Créer une activité de restauration ou de services dans un camion, un triporteur, ou dans une construction légère qu’il est possible de démonter ou de recycler, ou une construction détournée (containers), demande un investissement moins lourd qu’une installation sédentaire. Certaines de ces entreprises font au besoin appel au crowdfunding. Mais ces activités itinérantes ne sont pas faciles pour autant. Se bâtir une clientèle, respecter une hygiène rigoureuse est forcément plus compliqué. Beaucoup d’entrepreneurs mettent la clé sous la porte au bout d’un ou deux ans.
Cependant, l’installation dans un immobilier léger n’est pas forcément vécue comme transitoire. Nombre d’entrepreneurs aiment changer de lieux, de clientèle, être mobiles et indépendants. Certains perdurent sans même se reconvertir dans un immobilier lourd. Ce faisant, c’est aussi un moyen de s’installer pour expérimenter : l’éphémère peut aussi être un tremplin vers une activité pérenne.

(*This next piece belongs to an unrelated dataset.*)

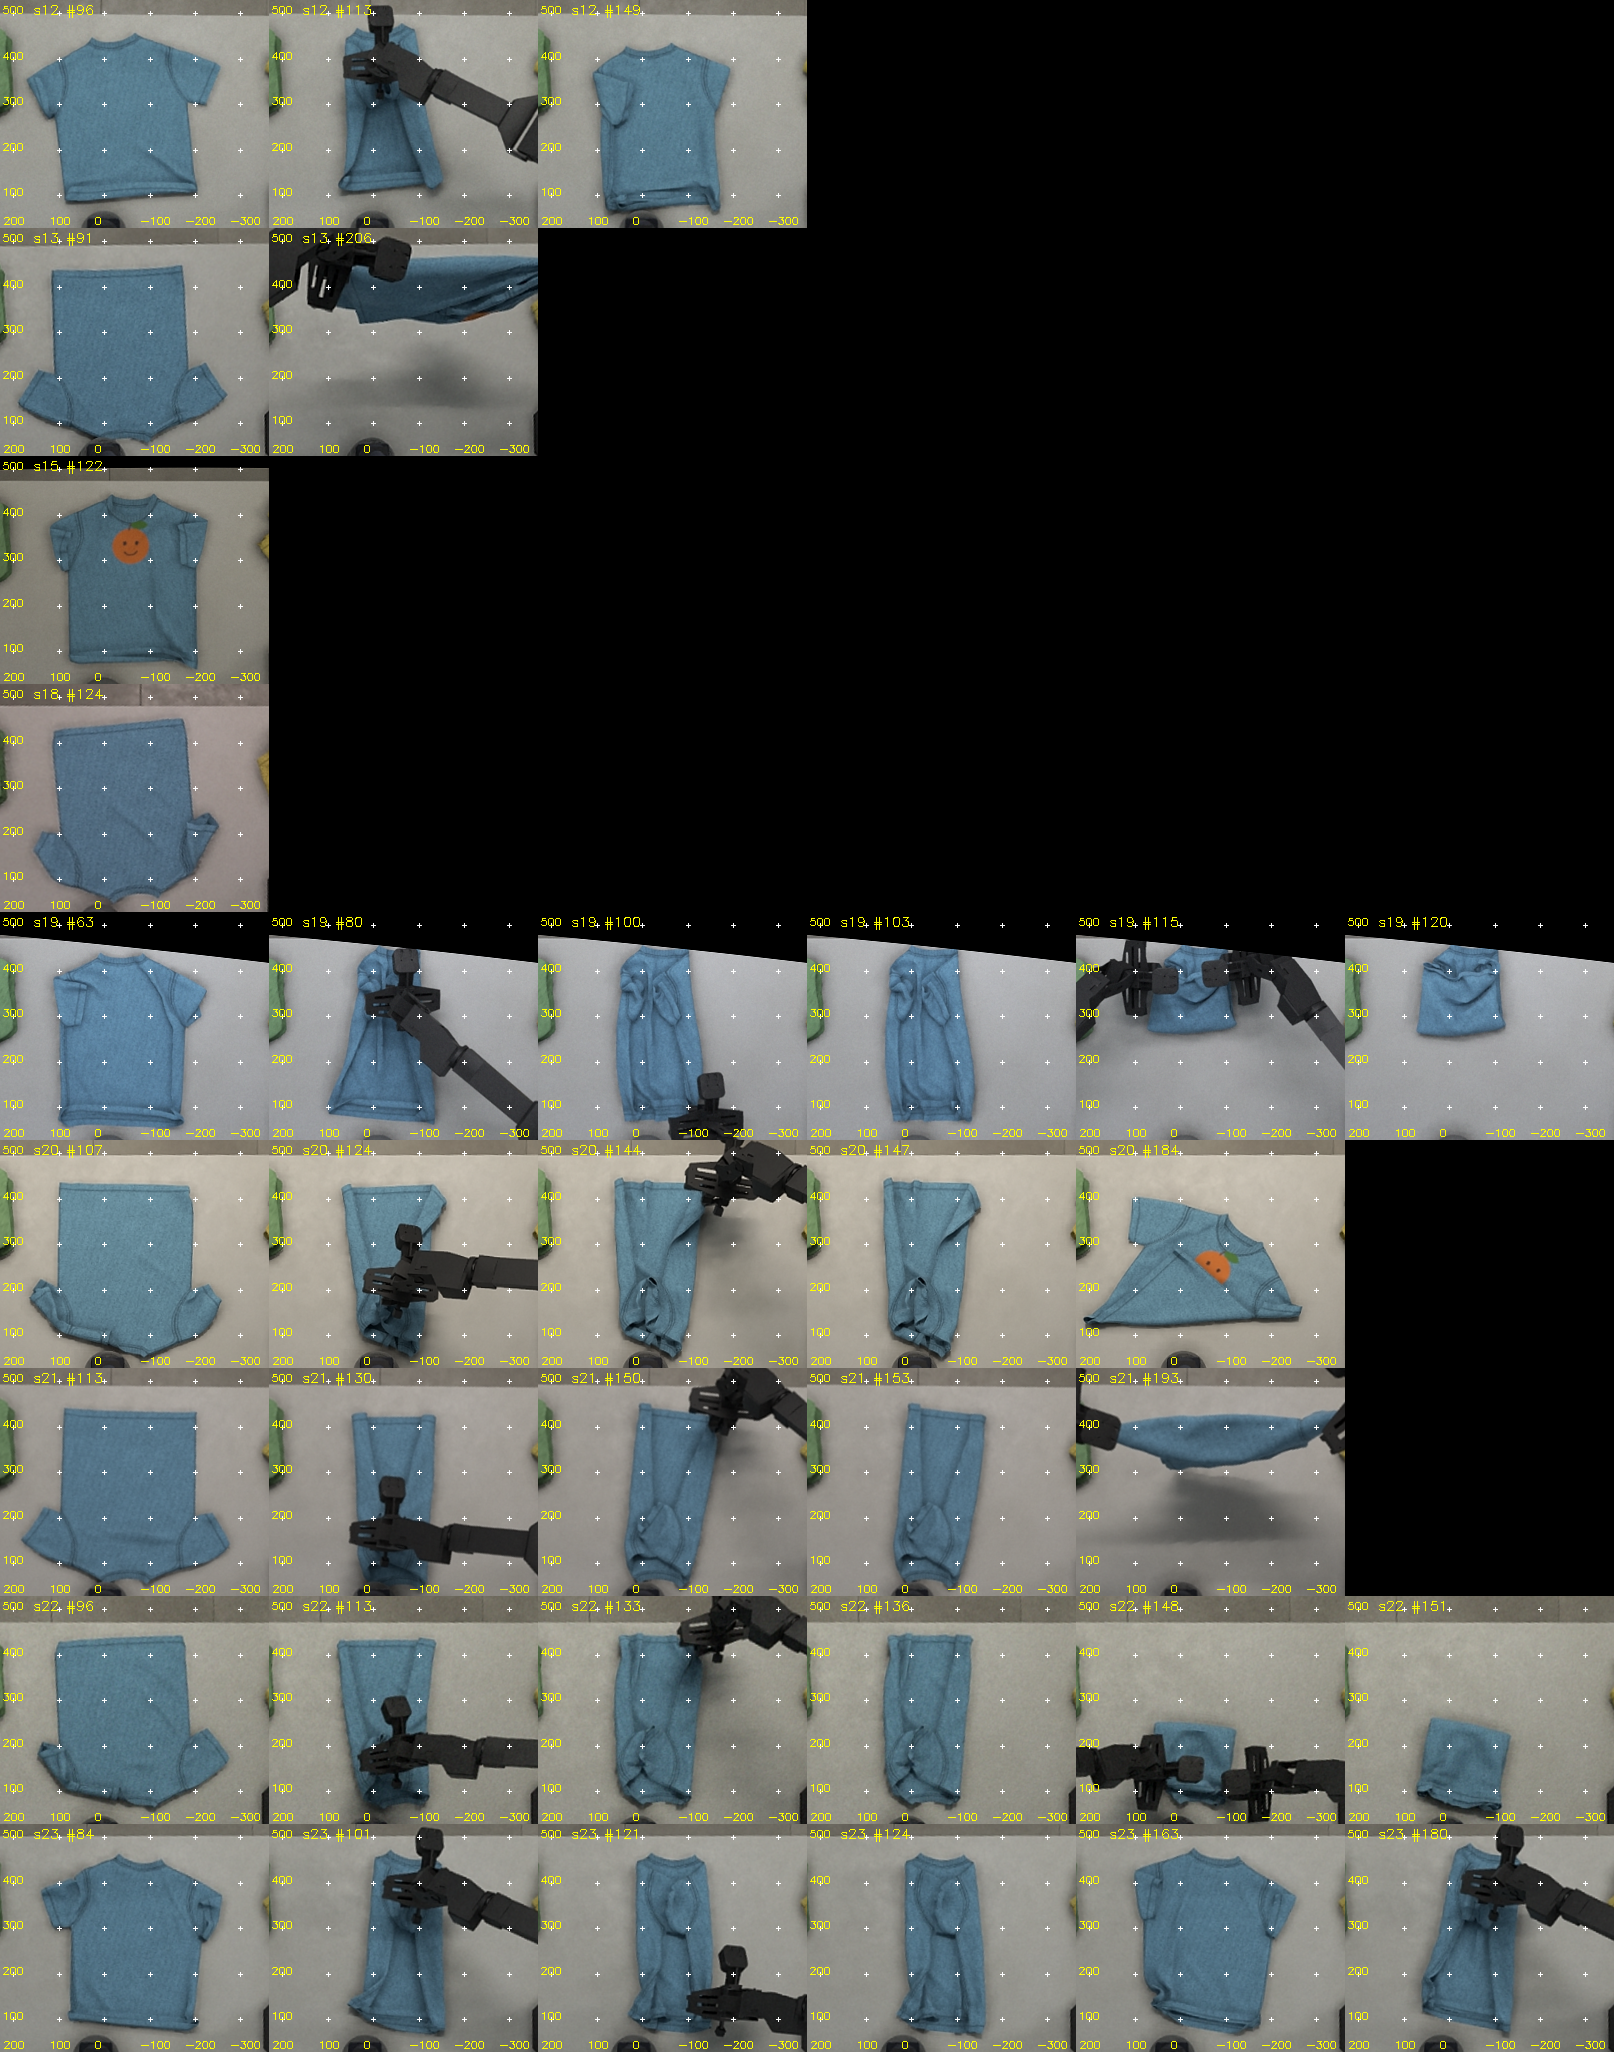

Ainsi, de plus en plus de restaurants ambulants et provisoires deviennent des restaurants fixes.
Le phénomène est-il soutenu, organisé par les villes ?
Les communes reçoivent de nombreuses demandes d’autorisations. Certaines peuvent être récalcitrantes et freinent le mouvement, craignant que la street food concurrence les activités sédentaires et entraîne des nuisances.
Pour s’installer sur l’espace public, il faut obtenir une autorisation temporaire d’occupation, laquelle donne lieu à une redevance qui se révèle très variable d’une ville à l’autre. Celle-ci peut aller de 20 à 200 euros, voire être calculée en pourcentage du chiffre d’affaires. Par exemple, les food trucks de la Défense reversent 8 % de leur chiffre de la journée.
Un certain nombre de villes se mettent à intégrer ce type de commerces et services dans leur réflexion sur la revitalisation de certains quartiers. Les activités éphémères contribuent à l’hospitalité des territoires. Dans les quartiers de bureaux aux immeubles monofonctionnels sans commerces au rez-de-chaussée, dans les zones excentrées, ces activités apportent des services, animent les lieux. L’économie éphémère offre aussi aux aménageurs l’occasion de tester des usages et des programmations, en centre-ville ou dans le cadre d’occupations temporaires de terrains urbains en transition. Ces micro-interventions rejoignent la même dynamique que les initiatives d’urbanisme transitoire.